JAKARTA – Operasi 30 September 1965 yang dilancarkan Komite Revolusi atau G30S PKI gagal. Dewan Revolusi yang dipimpin oleh Lt. Kol. Untung Sutopo, tidak dapat mengambil tindakan lebih lanjut ketika beberapa perwira senior Angkatan Darat, yang dikenal sebagai Dewan Rakyat, ditangkap.
Ungkapan majelis umum tersebut mengacu pada kecaman terhadap pejabat tinggi TNI Angkatan Darat yang dianggap tidak setia kepada Presiden Sukarno atau Presiden Bung Karno.
Dalam waktu singkat, tim RPKAD yang dipimpin Sarwo Edhie Wibowo berhasil membalikkan keadaan. Banyak stasiun terkemuka yang berhasil dipulihkan, termasuk Radio Republik Indonesia (RRI). Pasukan RPKAD yang mengepung Halim Perdanakusuma juga sudah dalam posisi siap menyerang.
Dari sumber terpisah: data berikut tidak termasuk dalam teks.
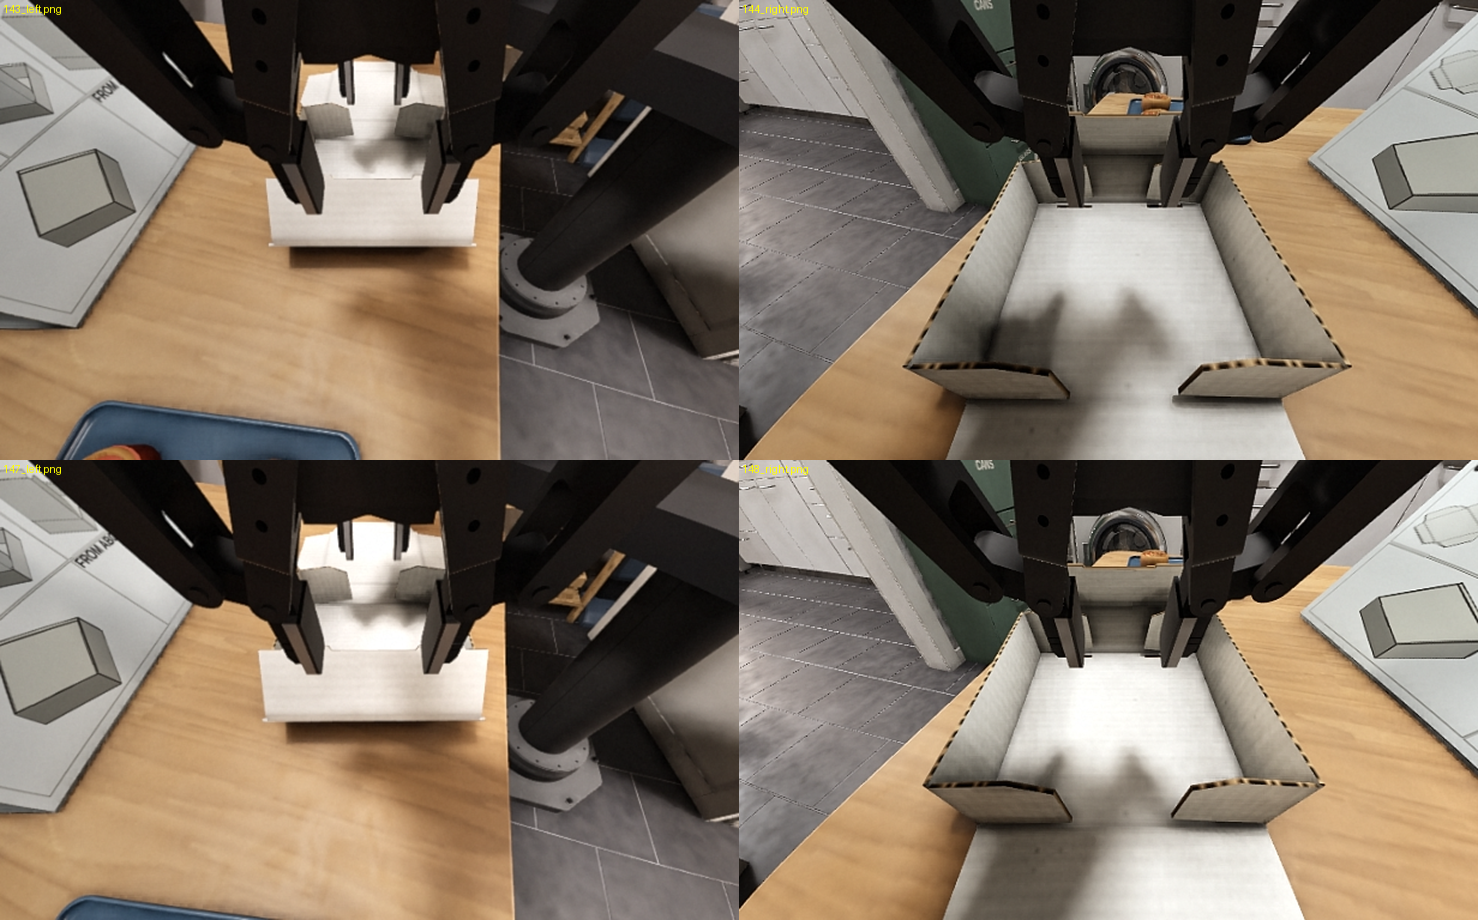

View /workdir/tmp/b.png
Karena situasi semakin memburuk, Ketua DPP Partai Komunis Indonesia DN Aidit bergegas ke Jakarta. Ia memutuskan menyelamatkan diri karena menilai Jakarta tidak aman.
Aidit tiba di Yogyakarta pada 2 Oktober 1965. Daerah Istimewa Yogyakarta dipilih karena bekas ibu kota Kerajaan Indonesia ini merupakan salah satu basis PKI.
Menurut peneliti asing Herbert Feith pada pemilihan umum Indonesia tahun 1955, PKI Yogyakarta mendapat dukungan terbanyak, dengan 237.000 suara.
Selain itu, pada tanggal 1 Oktober 1965, sehari setelah G30S PKI, diadakan protes besar-besaran untuk menunjukkan dukungan terhadap Gerakan 30 September 1965.
Sikap serupa juga diungkapkan Walikota Surakarta, ia menyatakan dukungannya terhadap aksi 30 September 1965, begitu pula Wakil Gubernur Jawa Tengah yang merupakan salah satu anggota PKI.
Selama berada di Yogyakarta, Aydit menaruh harapan besar kepada Presiden Sukarno yang mampu menyelamatkan keadaan. Ia menulis surat dan mengirimkannya kepada Bung Karno.
“Saya menyarankan Presiden untuk mengidentifikasi Gerakan 30 September dengan Majelis Umum. Pemulihan keamanan dipercayakan kepada Front Nasional yang dikendalikan oleh pendukung Sukarno dan PKI. Sebagaimana tertuang dalam buku Runtuhnya Komunisme di Indonesia (1969): “Dan membiarkan organisasi politik, organisasi besar, surat kabar, dan stasiun radio tetap beroperasi seperti sebelum Gerakan 30 September.”
Surat DN Aidit kepada Soekarno ditemukan saat pemeriksaan mahasiswa di markas PKI. Surat itu kemudian muncul di persidangan Dr. Soebandrio, mantan Pangdam dan Direktur Badan Intelijen Pusat (BPI).
Buku itu, usaha terakhir DN Aidit, terbukti sia-sia. Keadaan PKI semakin diperumit dengan ditemukannya jenazah seorang perwira senior Angkatan Darat di sumur Lubang Buaya pada tanggal 3 Oktober 1965.
Setelah jenazah pahlawan revolusi itu ditemukan, terjadi kerusuhan di Jakarta karena kemarahan masyarakat terhadap PKI. Kantor Tiongkok, markas PKI, dan rumah DN Aidit diserang warga sipil.
Ini bukan hanya tentang memecahkan sesuatu. Massa yang marah pun ikut menyalakan api. Pada tanggal 9 Oktober 1965, dua batalyon RPKAD dikirim untuk merebut Yogyakarta.
Pada malam 21 November 1965, Aidit yang terus berusaha melarikan diri ditangkap di Solo. Seorang petinggi PKI terbunuh di Kabupaten Boyalali, Jawa Tengah.
Pada 12 Maret 1966, PKI resmi dinyatakan sebagai partai politik terlarang.